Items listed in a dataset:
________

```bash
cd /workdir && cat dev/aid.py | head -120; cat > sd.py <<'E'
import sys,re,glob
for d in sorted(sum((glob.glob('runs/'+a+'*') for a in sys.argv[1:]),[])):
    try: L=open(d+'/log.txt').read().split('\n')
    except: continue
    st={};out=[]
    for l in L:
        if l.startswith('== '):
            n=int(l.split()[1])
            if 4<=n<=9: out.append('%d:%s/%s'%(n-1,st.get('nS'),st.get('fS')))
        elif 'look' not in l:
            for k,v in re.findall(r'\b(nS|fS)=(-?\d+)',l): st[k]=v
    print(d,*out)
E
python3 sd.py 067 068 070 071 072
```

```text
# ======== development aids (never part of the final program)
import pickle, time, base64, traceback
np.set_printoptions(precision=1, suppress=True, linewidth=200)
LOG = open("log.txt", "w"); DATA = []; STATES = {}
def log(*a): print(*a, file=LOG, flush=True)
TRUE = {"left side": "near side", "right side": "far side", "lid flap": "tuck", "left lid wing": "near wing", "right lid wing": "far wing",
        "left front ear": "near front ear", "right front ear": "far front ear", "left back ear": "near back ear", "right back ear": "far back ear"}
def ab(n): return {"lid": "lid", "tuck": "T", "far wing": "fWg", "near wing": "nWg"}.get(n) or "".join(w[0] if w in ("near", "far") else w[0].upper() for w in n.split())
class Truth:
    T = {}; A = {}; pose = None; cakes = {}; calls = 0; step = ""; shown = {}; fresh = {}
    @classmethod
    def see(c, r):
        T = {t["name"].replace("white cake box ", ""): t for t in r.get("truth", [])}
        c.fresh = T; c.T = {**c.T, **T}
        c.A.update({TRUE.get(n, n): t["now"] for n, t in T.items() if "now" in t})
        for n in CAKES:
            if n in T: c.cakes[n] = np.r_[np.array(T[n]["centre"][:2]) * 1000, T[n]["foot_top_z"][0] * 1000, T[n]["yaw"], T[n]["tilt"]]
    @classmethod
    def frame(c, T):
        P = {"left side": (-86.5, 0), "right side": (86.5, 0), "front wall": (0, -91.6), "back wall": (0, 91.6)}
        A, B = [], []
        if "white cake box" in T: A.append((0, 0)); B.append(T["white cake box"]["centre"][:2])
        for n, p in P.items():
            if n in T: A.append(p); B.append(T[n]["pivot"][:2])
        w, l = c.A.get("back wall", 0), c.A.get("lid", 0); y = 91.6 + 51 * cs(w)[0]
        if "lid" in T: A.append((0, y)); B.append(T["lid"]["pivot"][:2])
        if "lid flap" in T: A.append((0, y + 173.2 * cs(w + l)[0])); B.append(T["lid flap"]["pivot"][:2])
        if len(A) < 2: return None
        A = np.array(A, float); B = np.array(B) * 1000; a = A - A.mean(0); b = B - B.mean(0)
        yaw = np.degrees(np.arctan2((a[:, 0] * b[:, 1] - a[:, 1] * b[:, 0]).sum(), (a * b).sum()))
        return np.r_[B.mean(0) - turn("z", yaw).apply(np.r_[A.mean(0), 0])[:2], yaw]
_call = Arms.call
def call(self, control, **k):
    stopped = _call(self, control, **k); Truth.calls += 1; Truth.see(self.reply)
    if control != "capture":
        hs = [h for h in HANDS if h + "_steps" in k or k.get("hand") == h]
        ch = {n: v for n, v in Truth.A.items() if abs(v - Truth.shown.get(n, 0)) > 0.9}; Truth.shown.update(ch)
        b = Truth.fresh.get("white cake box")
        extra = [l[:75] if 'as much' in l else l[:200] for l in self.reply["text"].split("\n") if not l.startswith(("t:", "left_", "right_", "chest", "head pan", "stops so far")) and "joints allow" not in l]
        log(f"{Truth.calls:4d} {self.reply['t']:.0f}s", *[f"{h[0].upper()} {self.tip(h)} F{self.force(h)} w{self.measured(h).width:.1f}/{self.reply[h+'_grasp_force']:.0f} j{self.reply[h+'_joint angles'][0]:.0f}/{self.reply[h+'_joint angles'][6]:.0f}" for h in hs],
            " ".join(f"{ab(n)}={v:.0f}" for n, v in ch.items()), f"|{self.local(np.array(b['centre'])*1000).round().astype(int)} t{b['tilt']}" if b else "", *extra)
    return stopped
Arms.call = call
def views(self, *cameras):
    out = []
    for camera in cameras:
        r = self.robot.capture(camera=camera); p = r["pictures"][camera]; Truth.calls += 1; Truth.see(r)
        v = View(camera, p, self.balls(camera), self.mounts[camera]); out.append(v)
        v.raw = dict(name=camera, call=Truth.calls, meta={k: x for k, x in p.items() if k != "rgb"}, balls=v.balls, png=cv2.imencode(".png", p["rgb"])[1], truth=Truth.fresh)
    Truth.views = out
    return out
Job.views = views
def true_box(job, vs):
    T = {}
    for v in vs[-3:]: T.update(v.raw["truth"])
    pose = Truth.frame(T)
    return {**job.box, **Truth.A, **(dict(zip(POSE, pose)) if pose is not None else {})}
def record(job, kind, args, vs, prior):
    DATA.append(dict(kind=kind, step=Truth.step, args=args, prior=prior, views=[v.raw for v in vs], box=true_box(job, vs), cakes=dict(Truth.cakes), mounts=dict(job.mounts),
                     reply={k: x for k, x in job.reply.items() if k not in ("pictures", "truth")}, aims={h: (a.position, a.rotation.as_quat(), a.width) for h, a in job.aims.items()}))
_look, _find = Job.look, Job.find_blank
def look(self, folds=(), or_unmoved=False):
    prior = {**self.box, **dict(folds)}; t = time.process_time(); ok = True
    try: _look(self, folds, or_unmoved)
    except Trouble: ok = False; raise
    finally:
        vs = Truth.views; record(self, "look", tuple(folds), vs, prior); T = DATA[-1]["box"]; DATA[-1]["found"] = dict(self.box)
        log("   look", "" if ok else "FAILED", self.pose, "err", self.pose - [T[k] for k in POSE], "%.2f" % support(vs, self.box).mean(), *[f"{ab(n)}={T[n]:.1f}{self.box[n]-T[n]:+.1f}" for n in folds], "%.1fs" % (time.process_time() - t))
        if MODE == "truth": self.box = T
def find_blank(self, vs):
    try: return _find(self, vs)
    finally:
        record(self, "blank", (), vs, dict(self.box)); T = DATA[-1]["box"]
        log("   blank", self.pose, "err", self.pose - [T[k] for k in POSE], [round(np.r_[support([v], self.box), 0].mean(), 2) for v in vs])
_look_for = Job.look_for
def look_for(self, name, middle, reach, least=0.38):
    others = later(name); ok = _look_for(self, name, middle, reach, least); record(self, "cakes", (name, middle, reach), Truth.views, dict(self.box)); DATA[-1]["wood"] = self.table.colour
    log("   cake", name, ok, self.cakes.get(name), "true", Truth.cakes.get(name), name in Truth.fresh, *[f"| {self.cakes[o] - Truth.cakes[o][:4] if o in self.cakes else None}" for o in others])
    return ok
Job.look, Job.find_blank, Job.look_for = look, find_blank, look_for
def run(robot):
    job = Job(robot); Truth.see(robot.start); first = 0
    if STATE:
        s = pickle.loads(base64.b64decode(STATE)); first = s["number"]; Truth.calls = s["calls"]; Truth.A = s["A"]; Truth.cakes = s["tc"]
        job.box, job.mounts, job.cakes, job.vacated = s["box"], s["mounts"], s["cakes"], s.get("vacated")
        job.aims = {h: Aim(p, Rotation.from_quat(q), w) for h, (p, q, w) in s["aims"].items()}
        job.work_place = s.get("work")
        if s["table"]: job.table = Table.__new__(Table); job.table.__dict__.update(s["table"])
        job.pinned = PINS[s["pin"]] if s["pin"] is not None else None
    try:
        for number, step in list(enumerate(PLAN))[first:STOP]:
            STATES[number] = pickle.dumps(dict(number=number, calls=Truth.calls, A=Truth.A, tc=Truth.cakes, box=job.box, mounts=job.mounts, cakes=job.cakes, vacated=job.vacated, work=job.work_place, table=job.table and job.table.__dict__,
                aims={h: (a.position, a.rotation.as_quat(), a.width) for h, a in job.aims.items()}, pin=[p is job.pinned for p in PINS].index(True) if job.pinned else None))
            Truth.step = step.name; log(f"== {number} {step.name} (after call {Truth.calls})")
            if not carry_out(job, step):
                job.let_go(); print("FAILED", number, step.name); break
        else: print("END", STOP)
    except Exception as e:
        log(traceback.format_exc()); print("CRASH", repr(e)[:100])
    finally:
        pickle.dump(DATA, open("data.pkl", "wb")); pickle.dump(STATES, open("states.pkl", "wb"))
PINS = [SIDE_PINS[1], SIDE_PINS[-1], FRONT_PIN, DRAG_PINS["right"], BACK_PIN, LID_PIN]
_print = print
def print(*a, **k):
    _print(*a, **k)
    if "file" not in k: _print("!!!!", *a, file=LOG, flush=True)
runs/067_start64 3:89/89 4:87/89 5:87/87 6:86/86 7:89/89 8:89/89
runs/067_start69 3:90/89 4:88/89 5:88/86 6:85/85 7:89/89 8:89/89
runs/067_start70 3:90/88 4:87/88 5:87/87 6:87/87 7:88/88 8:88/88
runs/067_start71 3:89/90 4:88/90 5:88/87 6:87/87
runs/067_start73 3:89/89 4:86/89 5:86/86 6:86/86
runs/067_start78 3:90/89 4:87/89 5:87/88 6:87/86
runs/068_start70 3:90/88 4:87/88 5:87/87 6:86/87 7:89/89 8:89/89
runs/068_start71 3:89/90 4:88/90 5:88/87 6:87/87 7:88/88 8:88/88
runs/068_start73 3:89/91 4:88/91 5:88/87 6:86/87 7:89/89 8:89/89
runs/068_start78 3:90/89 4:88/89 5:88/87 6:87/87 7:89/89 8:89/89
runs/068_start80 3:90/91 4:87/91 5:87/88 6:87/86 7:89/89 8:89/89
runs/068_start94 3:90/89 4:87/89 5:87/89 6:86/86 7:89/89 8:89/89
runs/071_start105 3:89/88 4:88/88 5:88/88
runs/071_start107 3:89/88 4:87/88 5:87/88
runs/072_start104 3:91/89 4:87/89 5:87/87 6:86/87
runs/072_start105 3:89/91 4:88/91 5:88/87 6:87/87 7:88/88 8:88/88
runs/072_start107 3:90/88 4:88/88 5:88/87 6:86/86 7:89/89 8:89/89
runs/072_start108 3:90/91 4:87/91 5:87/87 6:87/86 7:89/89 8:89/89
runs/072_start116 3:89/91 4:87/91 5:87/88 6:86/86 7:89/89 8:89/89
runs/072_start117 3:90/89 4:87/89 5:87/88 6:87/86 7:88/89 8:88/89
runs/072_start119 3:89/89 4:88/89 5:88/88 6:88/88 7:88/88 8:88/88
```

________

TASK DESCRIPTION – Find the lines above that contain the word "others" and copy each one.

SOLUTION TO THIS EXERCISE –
    others = later(name); ok = _look_for(self, name, middle, reach, least); record(self, "cakes", (name, middle, reach), Truth.views, dict(self.box)); DATA[-1]["wood"] = self.table.colour
    log("   cake", name, ok, self.cakes.get(name), "true", Truth.cakes.get(name), name in Truth.fresh, *[f"| {self.cakes[o] - Truth.cakes[o][:4] if o in self.cakes else None}" for o in others])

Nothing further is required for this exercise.